Anak juga jadi lebih mudah belajar kalau materi pelajaran dijadikan orkes suara. Secara khusus, pembelajar tipe auditori sangat menggemari teknik ini. Misalnya untuk mengingat macam-macam peristiwa alam, banjir (seolah-olah mendengar suara air mengalir byur, byur, byur). Halilintar (seolah-olah mendengar suara petir menyambar duuuuuer!). Hujan (seolah-olah mendengar gemericik tetesan hujan yang jatuh di atap tes tes tes).

Prinsip Dasar

Buku ini tak hanya memuat tips praktis mengembangkan kemampuan belajar anak, tapi juga memaparkan prinsip dasar dalam mendidik. Terapkan satu model pengasuhan hanya untuk satu anak. Kenapa? Sebab setiap anak itu unik. Tuhan terlalu kreatif untuk menciptakan dua anak yang bertabiat sama. Selain itu, jika ingin meningkatkan prestasi akademik anak dan memperoleh hasil yang bertahan lama (durable). Ada 3 syarat mutlak, yakni konsistensi, dedikasi, dan kesabaran. Analoginya mirip meregangkan gelang karet, jangan disentak namun harus perlahan-lahan sekali (halaman 63).
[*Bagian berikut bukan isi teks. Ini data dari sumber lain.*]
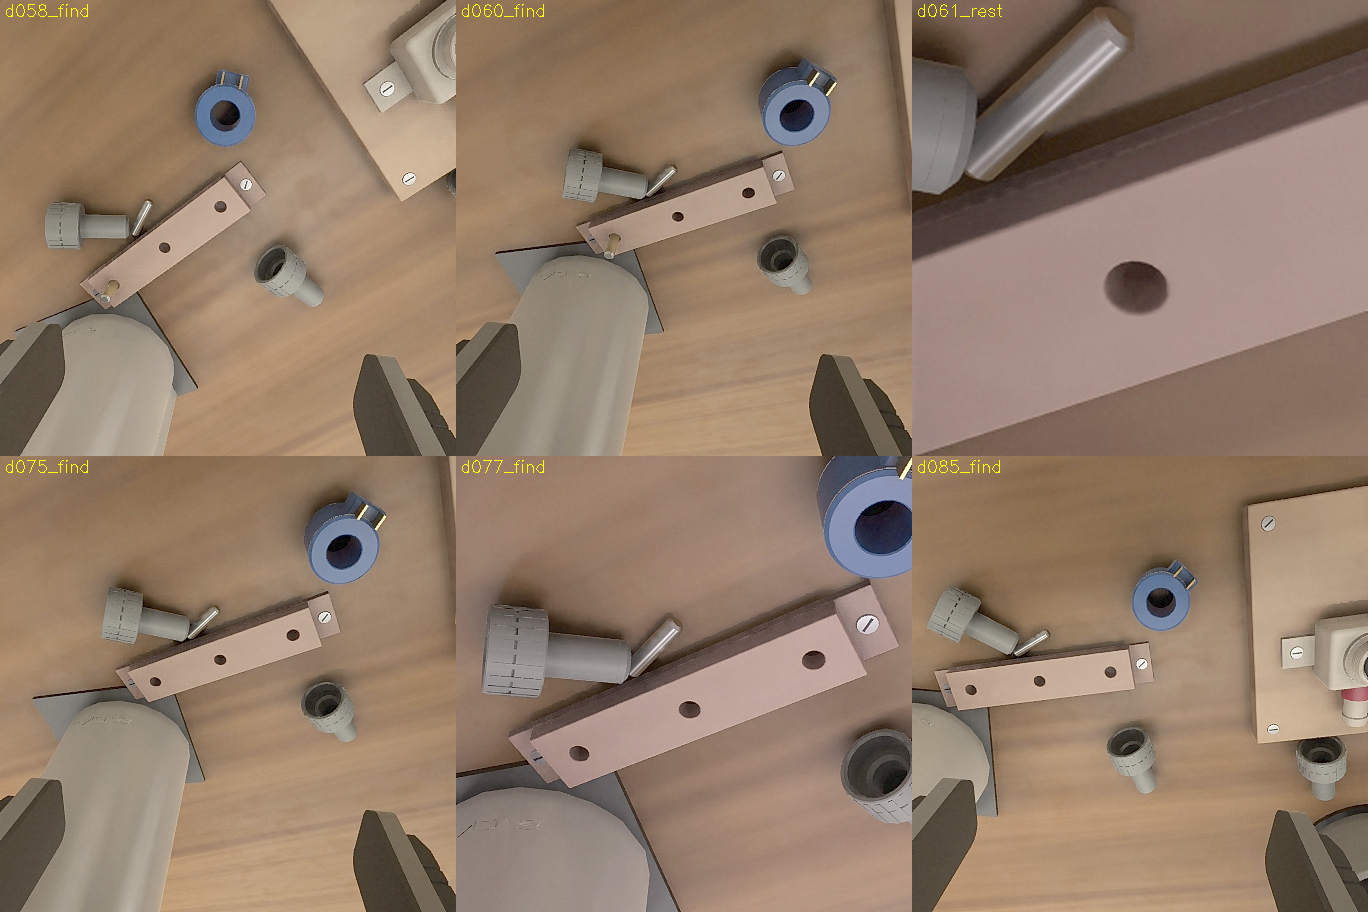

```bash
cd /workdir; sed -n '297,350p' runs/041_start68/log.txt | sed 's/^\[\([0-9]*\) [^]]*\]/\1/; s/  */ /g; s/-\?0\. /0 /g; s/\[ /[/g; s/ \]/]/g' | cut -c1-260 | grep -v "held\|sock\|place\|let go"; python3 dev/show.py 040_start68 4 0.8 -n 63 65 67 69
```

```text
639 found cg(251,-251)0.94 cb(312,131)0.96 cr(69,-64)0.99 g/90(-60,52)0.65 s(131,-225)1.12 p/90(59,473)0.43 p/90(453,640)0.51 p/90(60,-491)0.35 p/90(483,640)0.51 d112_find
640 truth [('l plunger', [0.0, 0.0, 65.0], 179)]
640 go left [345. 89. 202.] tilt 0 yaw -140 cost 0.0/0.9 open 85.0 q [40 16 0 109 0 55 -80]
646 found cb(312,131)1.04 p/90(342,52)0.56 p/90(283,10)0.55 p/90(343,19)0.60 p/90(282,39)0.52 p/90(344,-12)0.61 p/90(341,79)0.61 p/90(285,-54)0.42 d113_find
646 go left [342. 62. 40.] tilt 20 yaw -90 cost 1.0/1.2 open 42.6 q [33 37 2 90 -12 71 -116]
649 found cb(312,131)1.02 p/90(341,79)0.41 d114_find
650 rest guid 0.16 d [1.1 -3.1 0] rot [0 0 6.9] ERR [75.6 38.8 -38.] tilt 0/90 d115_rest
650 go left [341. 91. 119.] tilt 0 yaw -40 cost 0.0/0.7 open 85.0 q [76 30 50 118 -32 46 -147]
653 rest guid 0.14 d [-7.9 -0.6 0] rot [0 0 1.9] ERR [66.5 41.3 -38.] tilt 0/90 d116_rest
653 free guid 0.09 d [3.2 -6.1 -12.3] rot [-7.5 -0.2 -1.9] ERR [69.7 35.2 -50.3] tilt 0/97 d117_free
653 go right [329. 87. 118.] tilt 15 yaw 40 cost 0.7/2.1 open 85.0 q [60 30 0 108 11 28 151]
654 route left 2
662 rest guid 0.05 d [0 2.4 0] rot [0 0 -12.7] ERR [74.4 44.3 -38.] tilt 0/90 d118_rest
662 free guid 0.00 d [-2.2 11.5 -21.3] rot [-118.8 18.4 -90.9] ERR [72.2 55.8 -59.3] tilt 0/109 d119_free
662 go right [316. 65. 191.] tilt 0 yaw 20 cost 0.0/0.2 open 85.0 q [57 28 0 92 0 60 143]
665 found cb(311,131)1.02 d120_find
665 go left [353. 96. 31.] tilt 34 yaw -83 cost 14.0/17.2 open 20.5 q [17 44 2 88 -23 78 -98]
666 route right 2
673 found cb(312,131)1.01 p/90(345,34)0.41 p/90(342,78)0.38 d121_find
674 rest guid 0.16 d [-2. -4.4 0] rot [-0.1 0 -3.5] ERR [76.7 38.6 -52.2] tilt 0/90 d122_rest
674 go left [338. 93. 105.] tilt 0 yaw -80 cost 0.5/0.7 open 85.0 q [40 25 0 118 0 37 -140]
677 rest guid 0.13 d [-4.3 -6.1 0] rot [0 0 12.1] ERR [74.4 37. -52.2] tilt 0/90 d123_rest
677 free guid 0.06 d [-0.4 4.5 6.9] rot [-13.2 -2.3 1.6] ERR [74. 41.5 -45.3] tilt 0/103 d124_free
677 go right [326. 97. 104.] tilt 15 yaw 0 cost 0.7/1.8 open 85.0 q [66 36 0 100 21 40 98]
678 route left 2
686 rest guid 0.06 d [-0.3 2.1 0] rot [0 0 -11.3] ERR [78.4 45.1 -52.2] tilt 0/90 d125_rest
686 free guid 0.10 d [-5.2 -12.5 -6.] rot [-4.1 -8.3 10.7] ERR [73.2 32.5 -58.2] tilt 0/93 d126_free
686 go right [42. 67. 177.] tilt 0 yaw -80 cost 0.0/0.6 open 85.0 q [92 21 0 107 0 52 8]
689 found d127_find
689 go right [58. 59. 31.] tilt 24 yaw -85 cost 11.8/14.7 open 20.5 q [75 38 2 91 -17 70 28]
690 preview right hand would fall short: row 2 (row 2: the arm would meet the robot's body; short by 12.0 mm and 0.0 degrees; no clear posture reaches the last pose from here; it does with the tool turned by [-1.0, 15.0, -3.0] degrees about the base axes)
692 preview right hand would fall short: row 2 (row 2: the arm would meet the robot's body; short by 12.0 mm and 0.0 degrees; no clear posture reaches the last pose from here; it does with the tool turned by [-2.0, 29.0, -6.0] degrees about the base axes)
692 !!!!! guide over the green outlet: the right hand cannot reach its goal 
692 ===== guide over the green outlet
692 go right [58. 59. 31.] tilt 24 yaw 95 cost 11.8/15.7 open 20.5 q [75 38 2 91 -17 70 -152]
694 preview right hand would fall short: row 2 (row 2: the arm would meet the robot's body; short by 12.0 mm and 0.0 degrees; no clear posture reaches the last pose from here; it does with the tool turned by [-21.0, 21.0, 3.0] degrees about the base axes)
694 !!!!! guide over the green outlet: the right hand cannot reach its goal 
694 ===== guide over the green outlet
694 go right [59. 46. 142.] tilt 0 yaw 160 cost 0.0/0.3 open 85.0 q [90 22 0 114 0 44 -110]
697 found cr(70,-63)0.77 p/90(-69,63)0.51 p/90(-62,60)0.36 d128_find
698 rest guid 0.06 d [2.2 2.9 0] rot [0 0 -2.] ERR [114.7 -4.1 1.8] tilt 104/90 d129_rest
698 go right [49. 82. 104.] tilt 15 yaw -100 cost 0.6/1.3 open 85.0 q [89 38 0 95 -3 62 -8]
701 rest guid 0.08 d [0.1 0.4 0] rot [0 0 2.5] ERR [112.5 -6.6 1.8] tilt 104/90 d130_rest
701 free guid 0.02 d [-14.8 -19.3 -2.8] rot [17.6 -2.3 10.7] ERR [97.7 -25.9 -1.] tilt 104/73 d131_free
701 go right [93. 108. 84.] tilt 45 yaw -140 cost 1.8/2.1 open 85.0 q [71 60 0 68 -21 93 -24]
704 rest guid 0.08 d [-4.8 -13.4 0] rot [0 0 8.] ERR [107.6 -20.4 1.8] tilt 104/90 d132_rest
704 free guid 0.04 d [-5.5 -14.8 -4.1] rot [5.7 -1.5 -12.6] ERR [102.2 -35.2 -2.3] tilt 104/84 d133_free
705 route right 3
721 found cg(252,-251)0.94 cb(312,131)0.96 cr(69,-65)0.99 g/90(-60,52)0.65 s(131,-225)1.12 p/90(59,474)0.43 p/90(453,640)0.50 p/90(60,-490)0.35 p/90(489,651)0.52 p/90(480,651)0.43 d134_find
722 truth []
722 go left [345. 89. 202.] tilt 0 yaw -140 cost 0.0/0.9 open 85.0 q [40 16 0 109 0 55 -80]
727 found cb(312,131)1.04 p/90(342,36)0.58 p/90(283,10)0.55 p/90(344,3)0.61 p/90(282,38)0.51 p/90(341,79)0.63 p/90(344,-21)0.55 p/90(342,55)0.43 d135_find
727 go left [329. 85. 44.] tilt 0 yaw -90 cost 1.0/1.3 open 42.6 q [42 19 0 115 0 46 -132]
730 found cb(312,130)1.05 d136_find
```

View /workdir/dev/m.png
Selain itu, penulis mengungkapkan pula hasil penelitian mutakhir dari Columbia University. Ternyata anak-anak yang keluarganya secara teratur makan bersama dalam keadaan rileks, bukan hanya berkemungkinan kecil menyalahgunakan obat terlarang (baca: narkoba), tapi juga terbukti dapat mendapat nilai tinggi di kelas. Oleh sebab itu, resepnya sederhana, sajikan hidangan sehat, matikan TV dan HP/BB, nikmati keakraban antar anggota keluarga satu sama lain. Pun jadikan aktivitas ini sebagai kebiasaan harian.

Pesan lain yang tak kalah penting, jangan biarkan anak hanya duduk di sofa menonton televisi sepanjang hari. Anak-anak harus lebih aktif melakukan kegiatan fisik dan mengalirkan endorphin (morfin alami) ke seluruh tubuh. Caranya mudah, yakni dengan bergabung dengan tim olah raga atau kegiatan ekskul lainnya. Sehingga ia pun dapat meningkatkan jaringan sosial dan pergaulan dengan rekan sebaya. Tapi jika anak lebih suka sendiri, ia tetap perlu berjalan kaki dan bermain di lingkungan pekarangan rumah. Kenapa? Karena para ahli bersepakat bahwa anak yang aktif bergerak relatif lebih ceria hidupnya.

Buku setebal 161 halaman ini dapat menjadi referensi berharga bagi para orang tua dan pendidik dalam proses mendampingi proses tumbuh-kembang anak secara memadai. Kemampuan otak kiri dan otak kanan memang sama pentingnya. Alhasil, buah hati tercinta dapat mengoptimalkan anugerah inteligensia tersebut. Selamat membaca! (T. Nugroho Angkasa S.Pd, Guru Bahasa Inggris di PKBM Angon (Sekolah Alam), Ekskul Englsih Club di SMP Kanisius Sleman dan TK Mata Air Jogjakarta).